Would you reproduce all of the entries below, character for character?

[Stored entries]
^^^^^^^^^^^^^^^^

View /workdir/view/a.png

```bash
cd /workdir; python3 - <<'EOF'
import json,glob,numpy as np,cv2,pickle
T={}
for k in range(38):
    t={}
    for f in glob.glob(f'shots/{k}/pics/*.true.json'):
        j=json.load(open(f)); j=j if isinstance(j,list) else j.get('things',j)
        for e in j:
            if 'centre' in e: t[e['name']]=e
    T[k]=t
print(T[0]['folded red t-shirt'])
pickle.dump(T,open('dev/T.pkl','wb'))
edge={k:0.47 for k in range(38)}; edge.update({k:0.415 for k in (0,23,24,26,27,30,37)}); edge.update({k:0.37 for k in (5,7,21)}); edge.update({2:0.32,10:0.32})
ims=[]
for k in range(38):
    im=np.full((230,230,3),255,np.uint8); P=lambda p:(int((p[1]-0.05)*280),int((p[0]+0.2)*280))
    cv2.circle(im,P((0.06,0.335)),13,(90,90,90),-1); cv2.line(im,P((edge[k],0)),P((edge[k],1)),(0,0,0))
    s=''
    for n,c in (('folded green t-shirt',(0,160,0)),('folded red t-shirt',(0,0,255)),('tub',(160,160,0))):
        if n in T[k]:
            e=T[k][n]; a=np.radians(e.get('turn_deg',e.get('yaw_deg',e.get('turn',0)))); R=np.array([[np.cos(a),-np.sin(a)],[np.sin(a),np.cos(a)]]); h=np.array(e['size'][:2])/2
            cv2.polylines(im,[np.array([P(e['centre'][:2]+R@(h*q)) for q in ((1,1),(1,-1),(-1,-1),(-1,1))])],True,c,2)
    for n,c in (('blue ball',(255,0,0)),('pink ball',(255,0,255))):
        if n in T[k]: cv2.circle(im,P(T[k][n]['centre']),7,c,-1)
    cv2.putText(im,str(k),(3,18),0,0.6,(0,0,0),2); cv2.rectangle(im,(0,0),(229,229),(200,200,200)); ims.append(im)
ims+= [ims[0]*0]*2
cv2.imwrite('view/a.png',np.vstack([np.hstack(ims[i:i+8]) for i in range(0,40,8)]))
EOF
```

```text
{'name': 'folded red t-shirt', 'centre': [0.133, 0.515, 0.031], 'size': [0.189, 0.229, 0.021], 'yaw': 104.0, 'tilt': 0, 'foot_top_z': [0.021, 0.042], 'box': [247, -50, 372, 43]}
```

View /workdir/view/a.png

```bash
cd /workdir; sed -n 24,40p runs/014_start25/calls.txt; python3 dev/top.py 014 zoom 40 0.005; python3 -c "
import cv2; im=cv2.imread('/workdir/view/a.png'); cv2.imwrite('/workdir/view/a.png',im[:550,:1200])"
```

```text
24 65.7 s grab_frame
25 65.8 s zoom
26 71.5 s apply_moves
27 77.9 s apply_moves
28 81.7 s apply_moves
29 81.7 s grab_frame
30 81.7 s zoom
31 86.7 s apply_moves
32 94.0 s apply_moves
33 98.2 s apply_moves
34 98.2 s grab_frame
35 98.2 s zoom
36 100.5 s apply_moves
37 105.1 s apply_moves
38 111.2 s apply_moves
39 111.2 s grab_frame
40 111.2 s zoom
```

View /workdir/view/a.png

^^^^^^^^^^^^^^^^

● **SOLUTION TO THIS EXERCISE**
View /workdir/view/a.png

```bash
cd /workdir; python3 - <<'EOF'
import json,glob,numpy as np,cv2,pickle
T={}
for k in range(38):
    t={}
    for f in glob.glob(f'shots/{k}/pics/*.true.json'):
        j=json.load(open(f)); j=j if isinstance(j,list) else j.get('things',j)
        for e in j:
            if 'centre' in e: t[e['name']]=e
    T[k]=t
print(T[0]['folded red t-shirt'])
pickle.dump(T,open('dev/T.pkl','wb'))
edge={k:0.47 for k in range(38)}; edge.update({k:0.415 for k in (0,23,24,26,27,30,37)}); edge.update({k:0.37 for k in (5,7,21)}); edge.update({2:0.32,10:0.32})
ims=[]
for k in range(38):
    im=np.full((230,230,3),255,np.uint8); P=lambda p:(int((p[1]-0.05)*280),int((p[0]+0.2)*280))
    cv2.circle(im,P((0.06,0.335)),13,(90,90,90),-1); cv2.line(im,P((edge[k],0)),P((edge[k],1)),(0,0,0))
    s=''
    for n,c in (('folded green t-shirt',(0,160,0)),('folded red t-shirt',(0,0,255)),('tub',(160,160,0))):
        if n in T[k]:
            e=T[k][n]; a=np.radians(e.get('turn_deg',e.get('yaw_deg',e.get('turn',0)))); R=np.array([[np.cos(a),-np.sin(a)],[np.sin(a),np.cos(a)]]); h=np.array(e['size'][:2])/2
            cv2.polylines(im,[np.array([P(e['centre'][:2]+R@(h*q)) for q in ((1,1),(1,-1),(-1,-1),(-1,1))])],True,c,2)
    for n,c in (('blue ball',(255,0,0)),('pink ball',(255,0,255))):
        if n in T[k]: cv2.circle(im,P(T[k][n]['centre']),7,c,-1)
    cv2.putText(im,str(k),(3,18),0,0.6,(0,0,0),2); cv2.rectangle(im,(0,0),(229,229),(200,200,200)); ims.append(im)
ims+= [ims[0]*0]*2
cv2.imwrite('view/a.png',np.vstack([np.hstack(ims[i:i+8]) for i in range(0,40,8)]))
EOF
```

```text
{'name': 'folded red t-shirt', 'centre': [0.133, 0.515, 0.031], 'size': [0.189, 0.229, 0.021], 'yaw': 104.0, 'tilt': 0, 'foot_top_z': [0.021, 0.042], 'box': [247, -50, 372, 43]}
```

View /workdir/view/a.png

```bash
cd /workdir; sed -n 24,40p runs/014_start25/calls.txt; python3 dev/top.py 014 zoom 40 0.005; python3 -c "
import cv2; im=cv2.imread('/workdir/view/a.png'); cv2.imwrite('/workdir/view/a.png',im[:550,:1200])"
```

```text
24 65.7 s grab_frame
25 65.8 s zoom
26 71.5 s apply_moves
27 77.9 s apply_moves
28 81.7 s apply_moves
29 81.7 s grab_frame
30 81.7 s zoom
31 86.7 s apply_moves
32 94.0 s apply_moves
33 98.2 s apply_moves
34 98.2 s grab_frame
35 98.2 s zoom
36 100.5 s apply_moves
37 105.1 s apply_moves
38 111.2 s apply_moves
39 111.2 s grab_frame
40 111.2 s zoom
```

View /workdir/view/a.png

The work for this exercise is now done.